Swiss President Guy Parmelin, who took office on Thursday, called the fire “a calamity of unprecedented, terrifying proportions” and announced that flags would be flown at half-mast for five days.
“We thought it was just a small fire — but when we got there, it was war,” Mathys, from the neighboring village of Chermignon-d’en-Bas, told AFP. “That’s the only word I can use to describe it: the apocalypse.”
Authorities have declined to speculate on what caused the tragedy, saying only that it was not an attack.
Several witness accounts, broadcast by various media, pointed to sparklers mounted on champagne bottles and held aloft by restaurant staff as part of a regular “show” for patrons.

‘Dramatic’

Pictures and videos shared on social media also showed sparklers on champagne bottles held into the air, as an orange glow began spreading across the ceiling.

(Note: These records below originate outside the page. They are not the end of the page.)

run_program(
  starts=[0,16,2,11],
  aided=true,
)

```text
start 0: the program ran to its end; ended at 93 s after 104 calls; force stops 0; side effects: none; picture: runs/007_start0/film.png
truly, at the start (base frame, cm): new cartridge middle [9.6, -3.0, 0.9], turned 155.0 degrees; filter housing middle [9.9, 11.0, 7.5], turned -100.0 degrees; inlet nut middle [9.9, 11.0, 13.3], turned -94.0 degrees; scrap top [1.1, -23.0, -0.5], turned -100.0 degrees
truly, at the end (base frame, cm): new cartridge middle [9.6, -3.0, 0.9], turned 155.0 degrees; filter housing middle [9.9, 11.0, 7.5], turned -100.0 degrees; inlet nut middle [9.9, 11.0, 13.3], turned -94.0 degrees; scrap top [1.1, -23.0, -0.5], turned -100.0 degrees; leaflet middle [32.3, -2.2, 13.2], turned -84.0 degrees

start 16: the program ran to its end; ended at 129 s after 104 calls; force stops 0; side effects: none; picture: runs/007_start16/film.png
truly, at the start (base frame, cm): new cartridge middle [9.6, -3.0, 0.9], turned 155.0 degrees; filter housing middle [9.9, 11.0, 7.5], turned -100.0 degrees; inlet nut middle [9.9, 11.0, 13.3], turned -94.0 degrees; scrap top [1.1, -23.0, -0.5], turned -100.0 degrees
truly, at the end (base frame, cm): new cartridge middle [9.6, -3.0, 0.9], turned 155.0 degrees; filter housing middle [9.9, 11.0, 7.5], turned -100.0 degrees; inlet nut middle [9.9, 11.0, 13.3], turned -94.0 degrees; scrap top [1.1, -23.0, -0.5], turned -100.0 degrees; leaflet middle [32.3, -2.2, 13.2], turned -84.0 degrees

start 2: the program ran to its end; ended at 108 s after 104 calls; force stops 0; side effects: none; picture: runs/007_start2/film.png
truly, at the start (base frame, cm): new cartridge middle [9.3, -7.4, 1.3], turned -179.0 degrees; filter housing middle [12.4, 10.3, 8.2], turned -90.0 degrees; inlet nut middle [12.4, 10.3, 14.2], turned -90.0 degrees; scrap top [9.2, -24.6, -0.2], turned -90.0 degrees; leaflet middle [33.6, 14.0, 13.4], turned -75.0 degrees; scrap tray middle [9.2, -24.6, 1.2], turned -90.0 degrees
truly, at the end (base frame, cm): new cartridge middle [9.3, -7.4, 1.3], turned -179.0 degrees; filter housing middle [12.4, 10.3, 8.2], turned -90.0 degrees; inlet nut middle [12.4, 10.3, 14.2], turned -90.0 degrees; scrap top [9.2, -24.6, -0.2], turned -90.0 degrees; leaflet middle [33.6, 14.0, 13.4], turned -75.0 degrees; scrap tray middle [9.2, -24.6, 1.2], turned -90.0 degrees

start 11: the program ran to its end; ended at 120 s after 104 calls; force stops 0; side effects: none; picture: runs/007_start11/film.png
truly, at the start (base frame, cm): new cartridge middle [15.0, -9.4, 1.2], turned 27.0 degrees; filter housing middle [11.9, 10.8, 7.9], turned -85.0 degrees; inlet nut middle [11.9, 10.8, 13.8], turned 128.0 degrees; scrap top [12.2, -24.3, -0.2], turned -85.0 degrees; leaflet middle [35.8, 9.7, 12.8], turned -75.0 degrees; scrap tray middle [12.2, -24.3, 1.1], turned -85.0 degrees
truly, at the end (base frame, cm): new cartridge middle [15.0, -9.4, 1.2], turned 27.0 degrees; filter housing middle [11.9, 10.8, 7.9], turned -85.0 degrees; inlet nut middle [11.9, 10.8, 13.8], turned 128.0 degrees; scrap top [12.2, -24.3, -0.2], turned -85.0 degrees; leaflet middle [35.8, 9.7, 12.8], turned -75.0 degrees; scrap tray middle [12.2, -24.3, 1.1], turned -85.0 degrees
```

One video showed the flames advancing quickly as revellers initially continued to dance.
One young man playfully attempted to extinguish the flames with a large white cloth, but the scene became panic-stricken as people scrambled and screamed in the dark against a backdrop of smoke and flames.
The canton’s chief prosecutor, Beatrice Pilloud, said investigators would examine whether the bar met safety standards.
Red and white caution tape, flowers and candles adorned the street outside, while police shielded the site with white screens.
Italian Foreign Minister Antonio Tajani, who said 13 Italians had been injured in the fire, and six remained missing, was among those to lay flowers at the site.
The French foreign ministry said nine French citizens figured among the injured, and eight others remained unaccounted for.
After emergency units at local hospitals filled, many of the injured were transported across Switzerland and beyond.
Patients are being treated in Italy, France and Germany, and Polish Prime Minister Donald Tusk said his country was ready to provide “specialized medical care to 14 injured.”
Multiple sources told AFP the bar owners were French nationals: a couple originally from Corsica who, according to a relative, are safe, but have been unreachable since the tragedy.